Anonymous John Doe: Add key functions that do not have to be used on tools (for example, pressing “M” to see a GUI map, but you do not have to select a tool to do that. The key functions would revolutionize the ROBLOX gaming experience. It could possibly replace the functions for key pressing in tools, and we might be able to have a service that can insert those types of scripts in there. For example, you could script a crouch movement by pressing “C”, and that script would be in the Service. It could also be in ScreenGuis for making other Guis visible by a press of a key.

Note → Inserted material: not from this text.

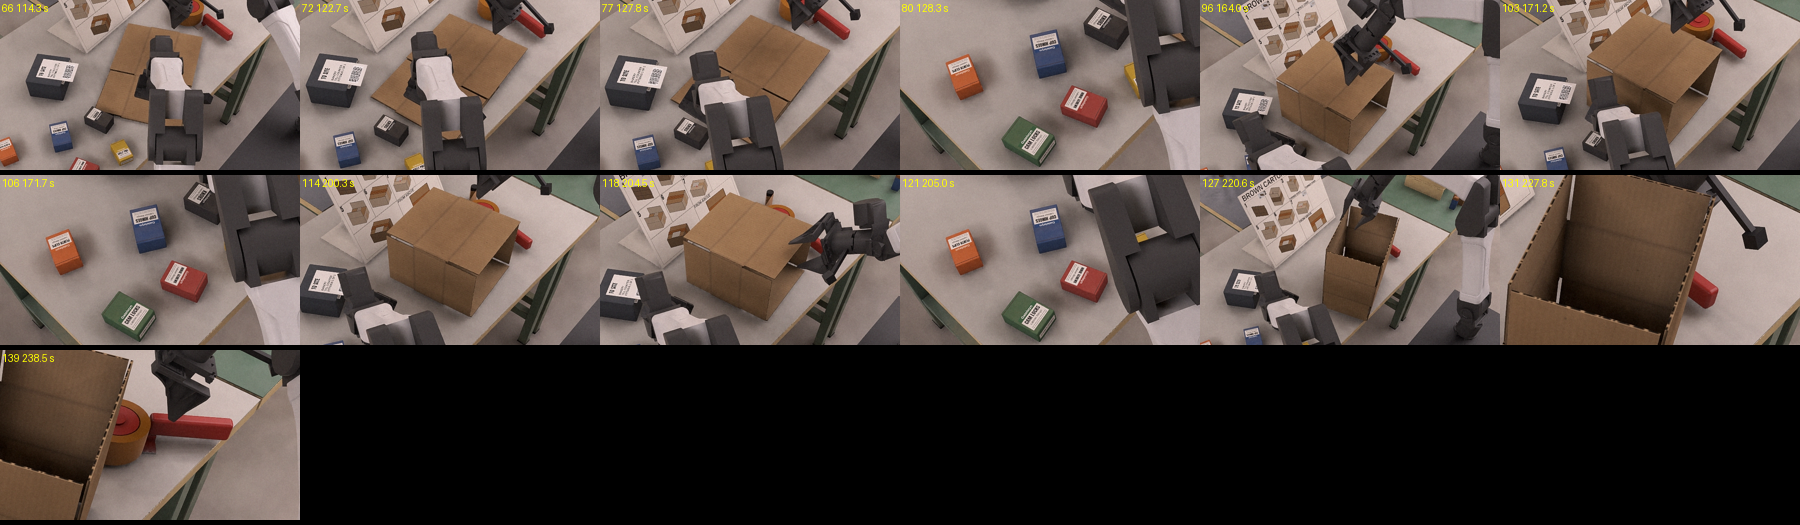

Yes. One of the things my team asks for most often is a global keyboard and mouse object that you can hook into. It will happen.

Multiplayer ROBLOX Studio

undeadCobra139: A multiplayer Studio. My friends are always asking me for help on how to operate Studio and/or build certain things. I, and my friends, would really love a multiplayer studio; with such a thing, friends could be like a game-making company, creating more complex games, with each friend specializing in a certain thing.

We would like to add the ability for a place creator to upload a game and attach to it a multiplayer version of Studio in order to debug problems that you only see in a multiplayer context.

I think a multiplayer version of Studio for the purposes of collaborating on building is interesting, but I don’t think it would scale well to too many players. I imagine it would be confusing to know who is editing what, and it might be hard to code in an environment where anyone can launch all scripts by starting time at any moment.